What will happen to ABS-CBN?
EYES WIDE OPEN - Iris Gonzales (The Philippine Star) - December 9, 2019 - 12:00am

Curtains close. Kisses end. The music stops. 

In the case of ABS-CBN, it’s all these and more, if President Duterte has his way.

Will the broadcast giant shut down? Will the klieg lights disappear? Will the celebrities lose their lustre? Will we have nothing but dead air on ABS-CBN’s broadcast channels?

In Duterte’s Philippines, you never really know what’s going to happen or who will be at the receiving end of his anti-oligarch rant or outburst.

For now, what is clear is that he wants ABS-CBN out.

“I will see to it that you’re out,” says an angry Duterte, claiming that the Lopez-owned network did not air his political ads in 2016.

Sure, ABS-CBN isn’t perfect. One can’t count the times it aired nonsense over more important social issues or when it spent crucial primetime slots for soap operas that did nothing to educate or elevate the consciousness of Filipinos.

But imperfect as it is, ABS-CBN’s role as a watchdog in our society cannot be ignored.

Through different administrations, the media giant, together with other news outfits, has played an important role in guarding our democracy. 

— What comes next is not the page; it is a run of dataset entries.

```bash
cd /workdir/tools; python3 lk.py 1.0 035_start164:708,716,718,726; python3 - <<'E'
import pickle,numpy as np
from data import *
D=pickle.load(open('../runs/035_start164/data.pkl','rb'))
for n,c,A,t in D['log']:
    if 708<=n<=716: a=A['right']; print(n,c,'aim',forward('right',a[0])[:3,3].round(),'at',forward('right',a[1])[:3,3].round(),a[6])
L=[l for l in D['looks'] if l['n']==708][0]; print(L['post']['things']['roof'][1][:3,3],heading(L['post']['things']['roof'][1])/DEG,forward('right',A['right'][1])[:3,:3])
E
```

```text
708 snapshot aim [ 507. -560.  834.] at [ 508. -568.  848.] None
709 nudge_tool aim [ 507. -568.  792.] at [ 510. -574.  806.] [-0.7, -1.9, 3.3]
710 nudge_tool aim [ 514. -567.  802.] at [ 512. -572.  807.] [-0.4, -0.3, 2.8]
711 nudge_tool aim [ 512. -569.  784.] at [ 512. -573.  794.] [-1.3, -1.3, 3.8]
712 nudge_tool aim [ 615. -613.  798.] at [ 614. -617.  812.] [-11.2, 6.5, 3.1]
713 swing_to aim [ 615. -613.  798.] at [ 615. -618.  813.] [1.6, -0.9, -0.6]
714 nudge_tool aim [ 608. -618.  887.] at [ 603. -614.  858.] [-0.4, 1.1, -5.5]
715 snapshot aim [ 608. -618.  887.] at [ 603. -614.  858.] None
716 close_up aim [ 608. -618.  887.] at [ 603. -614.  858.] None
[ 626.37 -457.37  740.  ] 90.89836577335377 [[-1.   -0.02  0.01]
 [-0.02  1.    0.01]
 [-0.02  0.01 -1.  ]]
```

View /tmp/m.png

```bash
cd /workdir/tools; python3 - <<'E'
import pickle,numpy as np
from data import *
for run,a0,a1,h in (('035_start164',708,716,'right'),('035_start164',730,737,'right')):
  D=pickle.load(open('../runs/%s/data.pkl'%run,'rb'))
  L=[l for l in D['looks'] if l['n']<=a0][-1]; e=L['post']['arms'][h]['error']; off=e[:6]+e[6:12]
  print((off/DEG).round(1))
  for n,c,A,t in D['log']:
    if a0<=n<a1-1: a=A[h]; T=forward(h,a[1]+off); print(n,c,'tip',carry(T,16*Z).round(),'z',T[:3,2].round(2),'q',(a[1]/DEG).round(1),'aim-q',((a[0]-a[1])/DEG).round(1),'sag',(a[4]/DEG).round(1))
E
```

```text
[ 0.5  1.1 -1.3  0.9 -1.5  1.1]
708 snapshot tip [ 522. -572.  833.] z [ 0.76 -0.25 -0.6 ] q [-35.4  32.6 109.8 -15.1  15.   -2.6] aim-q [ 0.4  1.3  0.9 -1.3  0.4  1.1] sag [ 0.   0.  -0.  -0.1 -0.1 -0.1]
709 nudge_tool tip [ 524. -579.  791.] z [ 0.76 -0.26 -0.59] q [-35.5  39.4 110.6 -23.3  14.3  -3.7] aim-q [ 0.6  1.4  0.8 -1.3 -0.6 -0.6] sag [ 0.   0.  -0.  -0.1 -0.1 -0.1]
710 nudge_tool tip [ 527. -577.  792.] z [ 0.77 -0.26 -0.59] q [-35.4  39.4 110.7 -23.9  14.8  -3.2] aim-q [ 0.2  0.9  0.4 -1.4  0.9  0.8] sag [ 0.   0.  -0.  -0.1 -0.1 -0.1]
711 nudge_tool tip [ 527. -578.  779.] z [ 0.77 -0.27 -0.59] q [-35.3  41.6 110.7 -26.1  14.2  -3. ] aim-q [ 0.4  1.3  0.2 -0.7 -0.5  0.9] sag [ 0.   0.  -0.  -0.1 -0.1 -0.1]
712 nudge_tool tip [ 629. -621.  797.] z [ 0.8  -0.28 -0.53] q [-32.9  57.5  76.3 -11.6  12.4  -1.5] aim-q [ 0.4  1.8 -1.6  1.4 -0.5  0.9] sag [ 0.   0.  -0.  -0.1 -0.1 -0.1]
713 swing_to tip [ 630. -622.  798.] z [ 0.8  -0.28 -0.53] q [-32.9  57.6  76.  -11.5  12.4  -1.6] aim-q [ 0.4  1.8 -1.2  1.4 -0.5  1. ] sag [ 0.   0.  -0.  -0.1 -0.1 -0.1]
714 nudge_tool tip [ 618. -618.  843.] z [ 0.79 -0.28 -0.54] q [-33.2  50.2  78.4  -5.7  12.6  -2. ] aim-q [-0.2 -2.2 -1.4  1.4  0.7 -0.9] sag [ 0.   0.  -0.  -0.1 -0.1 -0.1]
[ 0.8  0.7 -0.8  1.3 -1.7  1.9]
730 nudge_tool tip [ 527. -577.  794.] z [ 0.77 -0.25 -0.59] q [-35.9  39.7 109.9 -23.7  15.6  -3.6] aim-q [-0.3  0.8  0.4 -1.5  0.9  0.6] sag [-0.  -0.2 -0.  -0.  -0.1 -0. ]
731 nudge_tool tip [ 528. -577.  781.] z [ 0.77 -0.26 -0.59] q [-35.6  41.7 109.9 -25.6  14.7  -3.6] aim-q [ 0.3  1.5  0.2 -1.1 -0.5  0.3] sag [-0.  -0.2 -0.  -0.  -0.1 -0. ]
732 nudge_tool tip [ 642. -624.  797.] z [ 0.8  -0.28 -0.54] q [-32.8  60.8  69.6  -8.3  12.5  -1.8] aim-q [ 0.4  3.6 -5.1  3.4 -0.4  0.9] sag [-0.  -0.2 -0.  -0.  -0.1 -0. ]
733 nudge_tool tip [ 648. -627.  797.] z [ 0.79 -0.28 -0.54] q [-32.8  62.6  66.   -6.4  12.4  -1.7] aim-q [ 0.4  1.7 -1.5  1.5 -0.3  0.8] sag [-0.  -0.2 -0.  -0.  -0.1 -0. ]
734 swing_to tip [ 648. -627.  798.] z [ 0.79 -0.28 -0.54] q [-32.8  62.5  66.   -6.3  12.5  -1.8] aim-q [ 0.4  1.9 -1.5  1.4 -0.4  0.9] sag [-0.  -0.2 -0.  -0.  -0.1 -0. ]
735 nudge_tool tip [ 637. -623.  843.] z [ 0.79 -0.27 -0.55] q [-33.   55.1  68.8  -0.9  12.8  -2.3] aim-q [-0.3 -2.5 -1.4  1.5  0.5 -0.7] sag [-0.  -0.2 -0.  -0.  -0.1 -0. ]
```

I therefore strongly believe that no broadcaster or media entity should have to go through what ABS-CBN is supposedly going through now.

Congressional approval

This brings us to the root cause of the issue then – congressional approval for a franchise.

Why should a media outfit’s continued operation need the approval of people in Congress, especially now when Congress is dominated by Malacanang’s allies?

Under Philippine laws, commercial broadcasting corporations have to secure a legislative franchise to be able to operate. 

Such franchise is granted in the form of a law and enacted in the same way as other laws in the Philippines – through Congress and if approved, it goes to the President for final approval.

According to the Center for Media Freedom and Responsibility, in the US, applications for the operation of  broadcast stations is relatively easier because only the independent Federal Communications Commission is responsible for granting operation permits and renewing licenses. 

In contrast, broadcasting companies in the Philippines need to go through Congress for their franchise to operate.

But what if, as in the case of ABS-CBN, the President does not want Congress to grant the media giant the franchise to operate?

Will Congress act independently or will it be just a rubber stamp Congress?

It is time to revisit this provision in our Constitution because it is prone to abuse. 

Why, I wonder, should the right to a free press be left in the hands of lawmakers who react adversely to critical media coverage?

Indeed, a media entity must be free to operate and should not be at the mercy of an administration that does not welcome critical or independent reporting.

Let us not forget that the press is important in a democracy, especially in this age of fake news and disinformation.

A lot can still happen between now and March 2020. 

The weather may still change and ABS-CBN may still have the last laugh.

But in the end, if ABS-CBN really loses its franchise, things will change for the media giant but only for a while.

I am sure the Lopez Group, always a formidable force, will not allow a repeat of 1972 when the late strongman Ferdinand Marcos ordered the shutdown of ABS-CBN and other media entities.

ABS-CBN will find ways to stay alive and relevant.

It is, therefore, wrong for any administration, here or abroad, to think that it can silence the press especially in this age of internet and smart phones.

One must remember, for instance, that the Hong Kong protests spread fast because of social media.

ABS-CBN may disappear from the airwaves,  but it will certainly not cower in fear and fade in oblivion.

And this is what the different administrations – one after another – keep on forgetting:

That the press in this chaotic republic will continue to hold the line.  

And difficult as it is, the men and women in the newsrooms and in the beat will keep the flames of journalism in this country alive and burning – fierce, strong and intense.